The move represents "the first time that the EU seeks a connection with an existing such scheme," EU ministers said in a statement.
When negotiations are concluded, the agreement will have to find final approval from the European Parliament and the EU Council of Ministers, which represents the 27 EU member countries.
The ETS is the world’s largest greenhouse gas emissions market, with a value of 28 billion euros in 2007. It was recently expanded to include other countries in the European Economic Area such as Norway, Liechenstein and Iceland.
Bringing Switzerland into the scheme would spread economic incentives to reduce damaging carbon emissions to one of Europe’s most environmentally delicate regions.
Currently, Switzerland operates its own form of ETS as a voluntary alternative to a domestic fuel tax. Around 40 companies are reportedly involved in the scheme that covers some 6.9% of Switzerland’s annual 52 million tones of CO2 emissions.
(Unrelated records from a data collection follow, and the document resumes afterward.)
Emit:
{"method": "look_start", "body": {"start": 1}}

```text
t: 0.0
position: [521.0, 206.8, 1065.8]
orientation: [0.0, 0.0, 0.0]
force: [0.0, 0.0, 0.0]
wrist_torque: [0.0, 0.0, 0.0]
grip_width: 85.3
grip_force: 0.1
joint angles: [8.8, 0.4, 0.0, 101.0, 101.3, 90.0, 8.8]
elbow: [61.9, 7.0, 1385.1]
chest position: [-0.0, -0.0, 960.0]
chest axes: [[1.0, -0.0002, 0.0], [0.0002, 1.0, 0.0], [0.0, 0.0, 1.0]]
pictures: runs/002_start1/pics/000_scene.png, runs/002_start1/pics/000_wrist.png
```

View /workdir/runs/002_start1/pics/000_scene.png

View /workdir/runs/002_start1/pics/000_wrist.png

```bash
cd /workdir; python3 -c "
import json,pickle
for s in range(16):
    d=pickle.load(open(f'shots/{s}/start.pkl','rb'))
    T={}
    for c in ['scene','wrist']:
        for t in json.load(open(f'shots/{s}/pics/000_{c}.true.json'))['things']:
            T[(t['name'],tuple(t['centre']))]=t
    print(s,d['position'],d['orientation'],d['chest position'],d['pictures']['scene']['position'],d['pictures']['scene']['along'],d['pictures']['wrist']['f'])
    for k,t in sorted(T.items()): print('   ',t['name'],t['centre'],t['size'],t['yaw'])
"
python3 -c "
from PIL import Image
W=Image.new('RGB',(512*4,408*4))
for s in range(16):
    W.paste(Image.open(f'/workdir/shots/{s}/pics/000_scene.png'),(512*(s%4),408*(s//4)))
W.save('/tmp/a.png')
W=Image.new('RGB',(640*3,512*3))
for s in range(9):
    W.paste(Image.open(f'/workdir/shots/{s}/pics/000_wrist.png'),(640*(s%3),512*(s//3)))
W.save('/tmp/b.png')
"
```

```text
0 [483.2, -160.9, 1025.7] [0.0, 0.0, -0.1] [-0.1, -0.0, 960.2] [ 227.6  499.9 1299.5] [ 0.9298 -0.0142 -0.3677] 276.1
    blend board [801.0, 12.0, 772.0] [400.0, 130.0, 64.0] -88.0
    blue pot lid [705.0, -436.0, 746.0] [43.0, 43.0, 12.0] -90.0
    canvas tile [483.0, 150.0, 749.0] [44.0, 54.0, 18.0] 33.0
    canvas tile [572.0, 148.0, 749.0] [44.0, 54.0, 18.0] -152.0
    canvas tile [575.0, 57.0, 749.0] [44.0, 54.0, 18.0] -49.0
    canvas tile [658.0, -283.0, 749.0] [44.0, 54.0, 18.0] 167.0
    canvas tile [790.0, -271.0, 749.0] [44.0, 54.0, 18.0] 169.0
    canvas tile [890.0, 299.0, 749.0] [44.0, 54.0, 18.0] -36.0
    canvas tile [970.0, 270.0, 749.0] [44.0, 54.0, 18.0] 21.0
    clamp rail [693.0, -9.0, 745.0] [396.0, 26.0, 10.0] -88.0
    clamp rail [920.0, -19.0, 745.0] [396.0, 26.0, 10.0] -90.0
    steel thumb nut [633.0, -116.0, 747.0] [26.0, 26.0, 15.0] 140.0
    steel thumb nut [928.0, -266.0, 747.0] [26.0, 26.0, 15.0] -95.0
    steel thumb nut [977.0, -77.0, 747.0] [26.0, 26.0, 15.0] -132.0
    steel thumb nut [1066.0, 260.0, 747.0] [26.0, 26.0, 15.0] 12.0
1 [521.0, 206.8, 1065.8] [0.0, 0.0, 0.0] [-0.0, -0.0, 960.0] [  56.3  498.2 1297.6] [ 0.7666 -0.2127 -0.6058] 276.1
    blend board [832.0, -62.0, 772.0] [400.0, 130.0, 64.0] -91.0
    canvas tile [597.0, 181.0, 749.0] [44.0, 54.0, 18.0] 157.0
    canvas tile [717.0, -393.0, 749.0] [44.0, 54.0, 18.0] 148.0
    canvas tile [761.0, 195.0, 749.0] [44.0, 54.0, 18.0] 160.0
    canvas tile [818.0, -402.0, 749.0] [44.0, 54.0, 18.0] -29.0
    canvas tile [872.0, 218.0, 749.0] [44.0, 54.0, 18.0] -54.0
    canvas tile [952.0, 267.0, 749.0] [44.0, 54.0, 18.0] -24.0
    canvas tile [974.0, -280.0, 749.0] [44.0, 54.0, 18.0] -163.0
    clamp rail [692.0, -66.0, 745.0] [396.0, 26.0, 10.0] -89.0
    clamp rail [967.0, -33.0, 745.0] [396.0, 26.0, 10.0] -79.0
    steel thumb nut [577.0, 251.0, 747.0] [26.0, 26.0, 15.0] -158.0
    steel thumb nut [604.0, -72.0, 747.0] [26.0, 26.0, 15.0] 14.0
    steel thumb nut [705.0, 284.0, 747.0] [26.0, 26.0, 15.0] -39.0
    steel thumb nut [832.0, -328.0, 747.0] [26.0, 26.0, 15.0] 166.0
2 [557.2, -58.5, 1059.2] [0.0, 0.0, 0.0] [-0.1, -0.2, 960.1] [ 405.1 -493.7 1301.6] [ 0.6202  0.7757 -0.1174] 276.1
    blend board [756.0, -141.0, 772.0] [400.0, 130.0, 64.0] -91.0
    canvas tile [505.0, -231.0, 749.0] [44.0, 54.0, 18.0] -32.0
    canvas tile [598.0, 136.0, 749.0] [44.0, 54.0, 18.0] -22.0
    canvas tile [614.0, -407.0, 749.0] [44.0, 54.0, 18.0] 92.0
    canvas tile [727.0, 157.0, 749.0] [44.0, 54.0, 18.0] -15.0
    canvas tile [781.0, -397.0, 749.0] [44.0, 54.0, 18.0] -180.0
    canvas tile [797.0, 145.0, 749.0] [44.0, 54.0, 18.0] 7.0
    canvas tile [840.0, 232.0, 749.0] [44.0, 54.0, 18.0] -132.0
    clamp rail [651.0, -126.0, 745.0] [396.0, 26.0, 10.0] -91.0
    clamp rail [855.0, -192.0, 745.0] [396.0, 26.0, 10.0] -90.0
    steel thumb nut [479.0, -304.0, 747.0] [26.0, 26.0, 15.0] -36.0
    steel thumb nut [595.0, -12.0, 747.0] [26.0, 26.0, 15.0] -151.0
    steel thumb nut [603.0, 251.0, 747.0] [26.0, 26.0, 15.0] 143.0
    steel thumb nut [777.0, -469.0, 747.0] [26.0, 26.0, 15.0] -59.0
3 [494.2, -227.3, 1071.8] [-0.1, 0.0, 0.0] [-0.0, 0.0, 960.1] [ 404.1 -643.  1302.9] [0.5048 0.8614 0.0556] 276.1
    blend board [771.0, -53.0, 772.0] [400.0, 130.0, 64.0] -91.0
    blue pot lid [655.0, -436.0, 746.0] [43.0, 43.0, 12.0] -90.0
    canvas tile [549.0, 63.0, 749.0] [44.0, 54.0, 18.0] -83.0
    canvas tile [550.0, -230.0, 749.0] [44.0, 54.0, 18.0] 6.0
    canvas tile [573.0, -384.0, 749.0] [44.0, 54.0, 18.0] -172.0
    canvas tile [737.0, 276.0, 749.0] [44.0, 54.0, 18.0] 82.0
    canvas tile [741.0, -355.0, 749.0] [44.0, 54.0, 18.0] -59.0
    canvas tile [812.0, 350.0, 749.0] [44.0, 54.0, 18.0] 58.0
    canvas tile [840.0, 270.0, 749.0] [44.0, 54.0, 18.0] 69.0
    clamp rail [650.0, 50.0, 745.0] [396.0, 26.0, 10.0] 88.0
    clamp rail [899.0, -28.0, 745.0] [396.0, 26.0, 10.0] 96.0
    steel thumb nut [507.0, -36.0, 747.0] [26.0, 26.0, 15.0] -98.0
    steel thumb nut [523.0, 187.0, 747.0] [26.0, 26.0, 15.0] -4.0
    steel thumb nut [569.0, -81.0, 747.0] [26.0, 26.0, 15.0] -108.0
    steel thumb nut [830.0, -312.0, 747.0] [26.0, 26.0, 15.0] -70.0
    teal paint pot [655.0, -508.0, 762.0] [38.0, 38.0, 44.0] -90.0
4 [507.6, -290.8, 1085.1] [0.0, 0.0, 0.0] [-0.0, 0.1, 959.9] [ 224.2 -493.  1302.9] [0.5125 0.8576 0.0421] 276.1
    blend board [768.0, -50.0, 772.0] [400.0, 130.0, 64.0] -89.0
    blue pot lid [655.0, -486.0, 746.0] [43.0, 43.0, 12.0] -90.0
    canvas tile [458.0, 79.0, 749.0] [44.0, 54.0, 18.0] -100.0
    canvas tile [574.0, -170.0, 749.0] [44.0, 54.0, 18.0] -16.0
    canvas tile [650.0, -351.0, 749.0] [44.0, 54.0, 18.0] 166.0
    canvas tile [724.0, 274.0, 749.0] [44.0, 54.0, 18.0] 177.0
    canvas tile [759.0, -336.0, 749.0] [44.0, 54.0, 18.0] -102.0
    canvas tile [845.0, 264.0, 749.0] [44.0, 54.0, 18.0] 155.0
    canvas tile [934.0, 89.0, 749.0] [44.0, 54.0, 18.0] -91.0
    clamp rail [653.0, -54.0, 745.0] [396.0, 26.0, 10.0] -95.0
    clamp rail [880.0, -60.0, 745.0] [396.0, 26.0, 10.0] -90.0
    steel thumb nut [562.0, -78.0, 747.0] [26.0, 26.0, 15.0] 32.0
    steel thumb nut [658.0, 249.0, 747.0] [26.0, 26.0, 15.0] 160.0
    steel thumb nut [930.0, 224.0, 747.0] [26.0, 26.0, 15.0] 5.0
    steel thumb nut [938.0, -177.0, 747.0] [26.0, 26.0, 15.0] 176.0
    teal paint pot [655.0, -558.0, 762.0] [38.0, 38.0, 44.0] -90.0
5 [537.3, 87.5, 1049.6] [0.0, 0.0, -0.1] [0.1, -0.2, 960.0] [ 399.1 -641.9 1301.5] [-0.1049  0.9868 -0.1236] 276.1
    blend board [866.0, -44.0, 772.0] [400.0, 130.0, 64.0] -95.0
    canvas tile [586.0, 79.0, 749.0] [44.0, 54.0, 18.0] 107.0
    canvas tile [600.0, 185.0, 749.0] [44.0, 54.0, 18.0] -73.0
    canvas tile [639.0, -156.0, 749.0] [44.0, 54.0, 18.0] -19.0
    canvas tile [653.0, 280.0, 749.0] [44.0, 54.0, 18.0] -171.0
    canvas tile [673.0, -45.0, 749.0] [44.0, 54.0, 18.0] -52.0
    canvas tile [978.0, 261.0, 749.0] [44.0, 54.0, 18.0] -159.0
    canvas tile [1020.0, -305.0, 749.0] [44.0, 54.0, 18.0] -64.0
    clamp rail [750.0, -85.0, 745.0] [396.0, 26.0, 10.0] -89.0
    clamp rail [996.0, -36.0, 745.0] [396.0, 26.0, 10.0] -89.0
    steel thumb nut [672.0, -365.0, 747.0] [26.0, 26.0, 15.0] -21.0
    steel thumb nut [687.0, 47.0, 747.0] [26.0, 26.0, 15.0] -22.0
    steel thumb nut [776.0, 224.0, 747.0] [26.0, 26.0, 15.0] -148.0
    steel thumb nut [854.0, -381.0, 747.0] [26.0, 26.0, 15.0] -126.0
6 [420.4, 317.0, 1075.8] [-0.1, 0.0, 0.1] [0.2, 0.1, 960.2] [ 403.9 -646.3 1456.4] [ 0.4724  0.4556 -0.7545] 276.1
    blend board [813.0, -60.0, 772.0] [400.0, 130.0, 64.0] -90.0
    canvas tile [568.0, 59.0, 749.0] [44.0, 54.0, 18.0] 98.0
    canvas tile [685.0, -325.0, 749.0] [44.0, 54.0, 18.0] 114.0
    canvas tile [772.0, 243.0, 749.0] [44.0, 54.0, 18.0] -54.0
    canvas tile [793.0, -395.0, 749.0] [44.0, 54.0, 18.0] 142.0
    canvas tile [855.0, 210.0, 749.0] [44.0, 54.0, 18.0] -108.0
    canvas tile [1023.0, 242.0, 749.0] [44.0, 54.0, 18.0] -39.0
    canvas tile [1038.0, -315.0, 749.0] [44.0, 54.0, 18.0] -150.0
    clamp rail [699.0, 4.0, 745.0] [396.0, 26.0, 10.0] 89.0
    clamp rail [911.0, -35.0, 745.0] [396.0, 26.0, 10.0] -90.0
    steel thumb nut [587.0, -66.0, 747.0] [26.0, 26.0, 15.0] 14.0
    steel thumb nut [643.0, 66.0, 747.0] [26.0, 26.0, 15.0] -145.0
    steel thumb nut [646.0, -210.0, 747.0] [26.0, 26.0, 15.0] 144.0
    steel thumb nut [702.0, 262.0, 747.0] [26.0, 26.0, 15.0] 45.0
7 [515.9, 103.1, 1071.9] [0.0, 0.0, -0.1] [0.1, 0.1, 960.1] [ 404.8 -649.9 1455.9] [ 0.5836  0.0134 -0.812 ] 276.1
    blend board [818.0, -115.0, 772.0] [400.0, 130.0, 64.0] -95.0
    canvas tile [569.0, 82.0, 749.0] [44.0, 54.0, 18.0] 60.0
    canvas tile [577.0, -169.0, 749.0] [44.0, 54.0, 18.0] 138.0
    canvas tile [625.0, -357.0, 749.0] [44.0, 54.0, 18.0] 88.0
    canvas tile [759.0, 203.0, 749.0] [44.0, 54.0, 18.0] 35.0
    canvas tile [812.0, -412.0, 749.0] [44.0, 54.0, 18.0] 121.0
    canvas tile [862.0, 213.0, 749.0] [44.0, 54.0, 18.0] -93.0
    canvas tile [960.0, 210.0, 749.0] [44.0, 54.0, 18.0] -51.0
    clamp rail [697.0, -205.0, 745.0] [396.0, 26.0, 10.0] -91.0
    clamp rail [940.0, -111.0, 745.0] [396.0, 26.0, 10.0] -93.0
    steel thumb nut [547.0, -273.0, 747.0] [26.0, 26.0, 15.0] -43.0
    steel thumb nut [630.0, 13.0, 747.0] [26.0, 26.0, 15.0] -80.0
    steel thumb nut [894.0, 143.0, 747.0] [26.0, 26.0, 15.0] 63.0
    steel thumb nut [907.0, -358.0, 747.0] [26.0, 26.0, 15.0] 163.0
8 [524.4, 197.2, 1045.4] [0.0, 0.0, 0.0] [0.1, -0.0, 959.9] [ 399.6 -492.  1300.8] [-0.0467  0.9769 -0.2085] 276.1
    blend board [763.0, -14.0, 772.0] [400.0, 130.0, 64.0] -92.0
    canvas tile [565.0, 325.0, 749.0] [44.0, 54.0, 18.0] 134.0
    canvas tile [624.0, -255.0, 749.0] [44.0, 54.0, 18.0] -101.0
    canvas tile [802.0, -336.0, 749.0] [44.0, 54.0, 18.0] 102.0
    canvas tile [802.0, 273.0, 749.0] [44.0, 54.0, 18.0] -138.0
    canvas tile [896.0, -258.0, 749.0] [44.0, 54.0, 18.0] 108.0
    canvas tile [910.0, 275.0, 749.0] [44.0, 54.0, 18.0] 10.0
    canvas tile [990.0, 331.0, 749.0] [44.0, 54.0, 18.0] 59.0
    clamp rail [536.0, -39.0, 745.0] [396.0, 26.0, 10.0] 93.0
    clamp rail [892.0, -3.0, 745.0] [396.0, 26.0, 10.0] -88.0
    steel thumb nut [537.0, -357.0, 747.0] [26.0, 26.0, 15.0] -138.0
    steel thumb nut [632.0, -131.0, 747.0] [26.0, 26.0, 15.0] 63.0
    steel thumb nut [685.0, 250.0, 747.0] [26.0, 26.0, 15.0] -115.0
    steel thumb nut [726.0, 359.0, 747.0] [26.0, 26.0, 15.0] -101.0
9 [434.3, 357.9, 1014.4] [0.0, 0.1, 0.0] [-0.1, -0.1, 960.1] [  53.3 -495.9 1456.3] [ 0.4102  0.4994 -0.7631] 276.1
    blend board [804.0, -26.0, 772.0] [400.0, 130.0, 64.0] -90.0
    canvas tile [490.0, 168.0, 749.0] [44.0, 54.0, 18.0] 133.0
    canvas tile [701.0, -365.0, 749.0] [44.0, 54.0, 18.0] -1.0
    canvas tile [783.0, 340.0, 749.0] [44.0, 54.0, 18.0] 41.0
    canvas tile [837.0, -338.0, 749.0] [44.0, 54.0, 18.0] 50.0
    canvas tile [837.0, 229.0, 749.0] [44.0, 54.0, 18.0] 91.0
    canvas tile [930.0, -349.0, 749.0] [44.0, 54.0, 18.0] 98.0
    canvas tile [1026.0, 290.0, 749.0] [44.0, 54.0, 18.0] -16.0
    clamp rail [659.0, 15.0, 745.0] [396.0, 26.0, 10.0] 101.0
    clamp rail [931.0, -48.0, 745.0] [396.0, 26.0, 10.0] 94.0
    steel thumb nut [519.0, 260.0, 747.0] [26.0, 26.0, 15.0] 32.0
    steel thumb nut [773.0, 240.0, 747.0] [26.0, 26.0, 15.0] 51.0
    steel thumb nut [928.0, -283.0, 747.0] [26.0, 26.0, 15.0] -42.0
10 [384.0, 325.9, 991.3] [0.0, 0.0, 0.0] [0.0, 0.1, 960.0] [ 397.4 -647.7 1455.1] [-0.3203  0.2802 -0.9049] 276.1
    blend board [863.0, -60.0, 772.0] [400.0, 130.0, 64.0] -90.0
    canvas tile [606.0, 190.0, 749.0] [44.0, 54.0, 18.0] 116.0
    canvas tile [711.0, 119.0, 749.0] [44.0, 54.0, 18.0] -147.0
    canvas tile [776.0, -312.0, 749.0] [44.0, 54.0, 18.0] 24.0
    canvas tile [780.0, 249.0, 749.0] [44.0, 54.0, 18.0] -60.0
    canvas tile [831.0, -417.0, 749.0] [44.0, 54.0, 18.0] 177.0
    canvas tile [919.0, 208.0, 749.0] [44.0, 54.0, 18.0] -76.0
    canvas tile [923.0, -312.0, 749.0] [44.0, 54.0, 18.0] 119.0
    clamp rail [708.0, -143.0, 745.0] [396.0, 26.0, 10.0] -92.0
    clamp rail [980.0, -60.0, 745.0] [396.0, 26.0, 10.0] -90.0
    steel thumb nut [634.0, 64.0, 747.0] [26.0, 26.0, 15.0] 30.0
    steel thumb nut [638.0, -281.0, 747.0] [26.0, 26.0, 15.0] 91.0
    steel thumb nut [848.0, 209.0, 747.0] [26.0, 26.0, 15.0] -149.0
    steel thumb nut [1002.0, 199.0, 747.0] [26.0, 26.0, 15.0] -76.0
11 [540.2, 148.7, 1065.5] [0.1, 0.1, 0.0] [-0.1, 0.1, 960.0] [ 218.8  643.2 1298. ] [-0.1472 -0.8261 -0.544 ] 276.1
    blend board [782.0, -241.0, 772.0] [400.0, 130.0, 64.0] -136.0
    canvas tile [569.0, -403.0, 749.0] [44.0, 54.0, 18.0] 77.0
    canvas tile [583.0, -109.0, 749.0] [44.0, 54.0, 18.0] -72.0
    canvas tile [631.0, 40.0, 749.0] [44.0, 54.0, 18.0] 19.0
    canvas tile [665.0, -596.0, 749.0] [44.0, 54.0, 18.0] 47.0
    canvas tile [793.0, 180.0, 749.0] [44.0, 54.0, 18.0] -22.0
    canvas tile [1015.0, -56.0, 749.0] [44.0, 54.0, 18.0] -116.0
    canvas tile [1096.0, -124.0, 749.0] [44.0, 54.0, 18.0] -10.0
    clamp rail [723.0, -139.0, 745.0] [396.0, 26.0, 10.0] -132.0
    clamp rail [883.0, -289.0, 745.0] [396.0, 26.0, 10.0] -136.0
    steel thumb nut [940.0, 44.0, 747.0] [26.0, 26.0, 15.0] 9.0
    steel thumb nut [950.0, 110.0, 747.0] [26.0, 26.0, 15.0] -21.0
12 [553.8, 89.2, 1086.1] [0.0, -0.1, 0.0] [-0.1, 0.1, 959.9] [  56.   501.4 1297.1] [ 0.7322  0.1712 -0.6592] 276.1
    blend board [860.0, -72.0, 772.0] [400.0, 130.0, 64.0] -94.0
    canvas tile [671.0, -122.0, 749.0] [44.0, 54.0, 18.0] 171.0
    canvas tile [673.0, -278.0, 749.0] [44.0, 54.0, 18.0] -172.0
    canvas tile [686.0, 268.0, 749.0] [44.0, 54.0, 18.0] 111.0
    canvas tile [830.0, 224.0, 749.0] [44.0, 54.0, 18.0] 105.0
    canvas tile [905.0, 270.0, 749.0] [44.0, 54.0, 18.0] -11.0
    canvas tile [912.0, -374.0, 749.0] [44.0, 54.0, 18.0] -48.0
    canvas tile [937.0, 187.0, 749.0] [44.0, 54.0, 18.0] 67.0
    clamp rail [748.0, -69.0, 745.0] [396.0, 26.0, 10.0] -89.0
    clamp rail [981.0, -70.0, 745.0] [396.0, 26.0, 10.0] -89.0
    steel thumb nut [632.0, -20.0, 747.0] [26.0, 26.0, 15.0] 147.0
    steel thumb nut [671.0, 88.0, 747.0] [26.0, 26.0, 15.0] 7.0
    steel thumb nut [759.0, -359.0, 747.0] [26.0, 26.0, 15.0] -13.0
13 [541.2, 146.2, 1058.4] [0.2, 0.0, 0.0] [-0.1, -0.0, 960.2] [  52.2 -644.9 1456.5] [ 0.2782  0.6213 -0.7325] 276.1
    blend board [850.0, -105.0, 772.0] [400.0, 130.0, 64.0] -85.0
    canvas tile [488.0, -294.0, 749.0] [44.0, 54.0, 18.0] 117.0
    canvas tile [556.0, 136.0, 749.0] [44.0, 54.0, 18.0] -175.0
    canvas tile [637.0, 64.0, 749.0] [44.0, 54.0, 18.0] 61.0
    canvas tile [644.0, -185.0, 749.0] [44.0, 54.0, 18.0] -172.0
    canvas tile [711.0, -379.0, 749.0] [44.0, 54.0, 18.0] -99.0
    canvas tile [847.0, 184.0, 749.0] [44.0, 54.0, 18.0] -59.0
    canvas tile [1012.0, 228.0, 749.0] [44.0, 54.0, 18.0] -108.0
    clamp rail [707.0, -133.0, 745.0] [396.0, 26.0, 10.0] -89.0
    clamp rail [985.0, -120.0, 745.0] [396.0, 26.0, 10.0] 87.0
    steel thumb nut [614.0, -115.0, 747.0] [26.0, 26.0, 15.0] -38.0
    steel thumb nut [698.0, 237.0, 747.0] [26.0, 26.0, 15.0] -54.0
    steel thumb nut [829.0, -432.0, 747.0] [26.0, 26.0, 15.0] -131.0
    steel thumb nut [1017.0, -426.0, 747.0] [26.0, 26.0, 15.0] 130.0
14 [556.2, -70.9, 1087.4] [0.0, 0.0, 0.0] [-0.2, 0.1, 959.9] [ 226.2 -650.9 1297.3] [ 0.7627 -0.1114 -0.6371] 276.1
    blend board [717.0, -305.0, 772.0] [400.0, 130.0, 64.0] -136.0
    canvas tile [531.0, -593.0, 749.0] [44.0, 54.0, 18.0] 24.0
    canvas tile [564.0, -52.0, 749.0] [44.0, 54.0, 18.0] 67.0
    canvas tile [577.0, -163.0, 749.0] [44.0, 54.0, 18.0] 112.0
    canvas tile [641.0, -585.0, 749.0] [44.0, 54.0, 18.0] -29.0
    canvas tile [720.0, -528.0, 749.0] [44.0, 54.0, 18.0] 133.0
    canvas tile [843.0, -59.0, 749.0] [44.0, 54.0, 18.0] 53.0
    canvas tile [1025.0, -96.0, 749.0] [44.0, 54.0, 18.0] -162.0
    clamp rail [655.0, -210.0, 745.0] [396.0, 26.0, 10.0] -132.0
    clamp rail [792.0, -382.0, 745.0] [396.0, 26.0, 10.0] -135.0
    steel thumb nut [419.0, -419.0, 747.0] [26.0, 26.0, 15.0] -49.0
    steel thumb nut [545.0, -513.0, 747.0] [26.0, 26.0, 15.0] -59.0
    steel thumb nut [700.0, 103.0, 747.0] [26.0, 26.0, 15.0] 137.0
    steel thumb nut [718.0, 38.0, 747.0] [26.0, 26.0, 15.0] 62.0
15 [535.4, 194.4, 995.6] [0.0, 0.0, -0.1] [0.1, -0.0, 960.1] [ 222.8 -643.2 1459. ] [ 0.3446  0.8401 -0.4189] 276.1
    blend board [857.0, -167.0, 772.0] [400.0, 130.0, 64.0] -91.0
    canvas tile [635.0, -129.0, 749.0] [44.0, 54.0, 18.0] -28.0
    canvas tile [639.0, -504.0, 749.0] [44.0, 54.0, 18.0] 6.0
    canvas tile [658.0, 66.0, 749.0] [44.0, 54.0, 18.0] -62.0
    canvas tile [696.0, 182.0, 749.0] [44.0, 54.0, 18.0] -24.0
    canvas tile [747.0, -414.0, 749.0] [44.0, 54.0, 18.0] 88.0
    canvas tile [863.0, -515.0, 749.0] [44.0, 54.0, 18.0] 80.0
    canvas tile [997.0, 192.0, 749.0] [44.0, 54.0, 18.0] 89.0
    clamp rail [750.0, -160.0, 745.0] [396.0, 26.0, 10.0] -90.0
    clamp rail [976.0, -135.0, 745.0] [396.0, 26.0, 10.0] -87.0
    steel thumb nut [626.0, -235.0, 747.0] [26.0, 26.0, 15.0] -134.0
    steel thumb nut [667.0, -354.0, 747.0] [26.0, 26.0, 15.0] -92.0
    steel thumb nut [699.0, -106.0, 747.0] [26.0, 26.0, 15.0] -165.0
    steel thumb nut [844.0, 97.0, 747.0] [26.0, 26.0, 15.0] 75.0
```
Europe’s ETS currently applies to over 10,000 industrial installations with a neat heat excess of 20 megawatts (MW) in energy-intensive sectors, such as electricity and heat generation, metal production and chemicals.
Collectively, these account for close to half of the EU’s CO2 emissions and 40% of its total greenhouse gas emissions.
The ETS is a "cap and trade" system that caps the overall level of emissions allowed but within that limit, allows participants to buy and sell allowances to pollute as they require.
The allowances within the ETS are the "currency" of the carbon market. Each one gives the holder the right to emit one tonne of CO2. The cap put on the total number of allowances creates a market scarcity.
Controversially, permits have been given away free to carbon-intensive industries - to try to prevent them from relocating elsewhere – and they can also be offset to nominally climate-friendly investments in the developing world.
From 2012, the ETS will be extended to the aviation industry.